Playing Doctor




Initial Visit?

Wednesday, August 31

Immortality, wednesday

My first appointment in clinic is a woman I’ve never met before with stage IIIC ovarian cancer, a terminal diagnosis. She’s had numerous operations in the preceding seven months for diagnosis and staging of her cancer and resolution of her repeated intestinal obstructions. She is nauseous and had vomited that morning, but as she sits before me, with an ostomy pouch on her left side, we can hear her bowels move. She does not apologize and I do not flinch as her bag fills: We’re both happy for the downward flow.

We talk for a while, and I review her chart. I’m not really sure why she’s seeing me. She’s seeing her Gyn/Onc doctor every other week for monitoring her chemotherapy. So her medical needs were being cared for, except for her high blood pressure, which isn’t much of an issue in someone with a terminal diagnosis.

‘What can I do for you today?’ I ask, as I can see no obvious reason for her visit to me.

She asks for refills on her blood pressure meds. I see that her blood pressure is too high this morning, but the risks of side effects from new medications outweigh any benefit of blood pressure control during her brief lifespan. I write the scripts exactly as she had received them previously. Then sit back in my chair and look at her.

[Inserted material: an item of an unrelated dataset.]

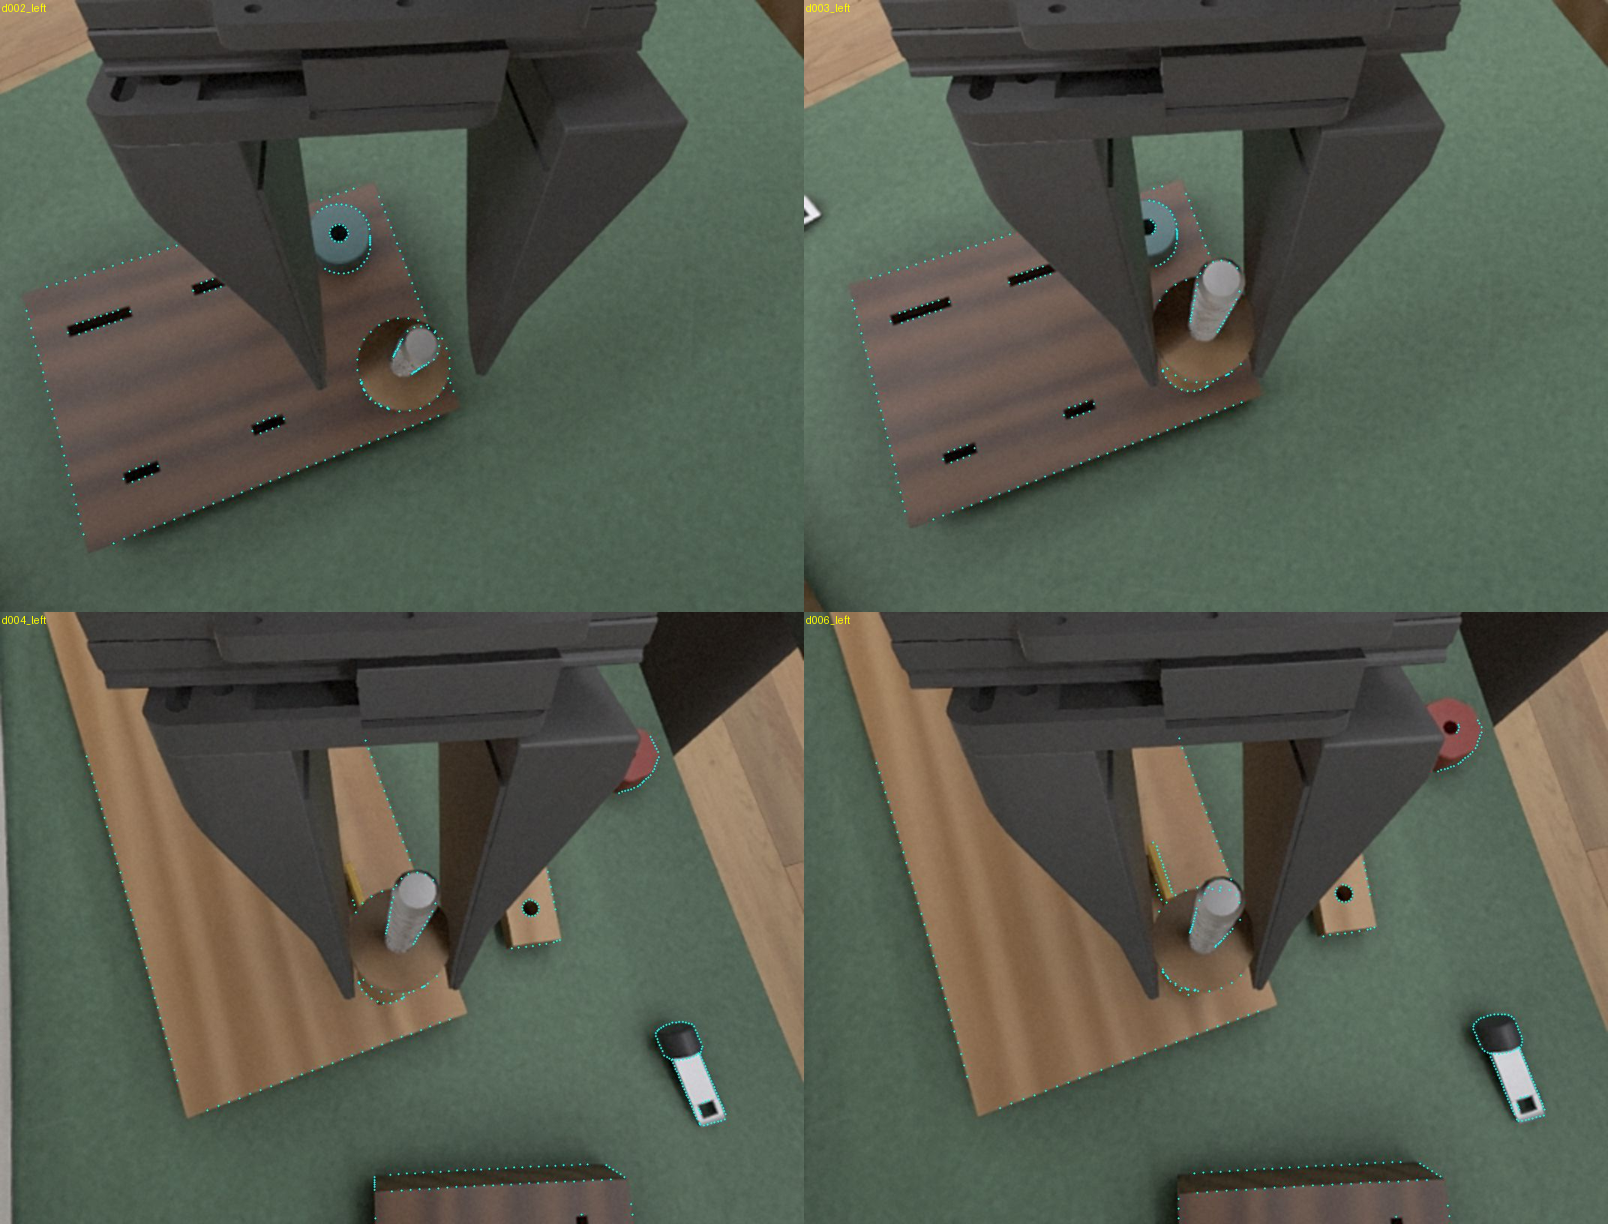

I’m not sure she understands the nature of her diagnosis or that the chemotherapy she’s receiving is only palliative.

‘What,’ I ask, ‘is the goal of your chemotherapy?’

‘To make me feel better, I think.’

‘Okay,’ I say. ‘So you understand that the cancer is not curable? That they are giving you the chemo with the hopes that it will improve how you feel in the time you have left and maybe extend that time by a bit.’

‘Yes,’ she says, and then silence, staring at me, mouth closed. I’m silent too, thinking about how to proceed.

‘Ma’am, has your oncologist or anyone discussed end-of-life issues with you?’

‘No,’ she says, and silence again.

‘Well, I’m just meeting you, so I don’t know that we need to have a full discussion today, but one thing I try to discuss with my patients—all of them really, but it’s especially incumbent upon me when they have cancer or some other life threatening condition—is what you want to have happen when your heart stops beating—when you die. Now, it’s going to happen to all of us, my heart and yours, and the default—the obligation—for us at the hospital and for fire-rescue is to try and restart your heart.’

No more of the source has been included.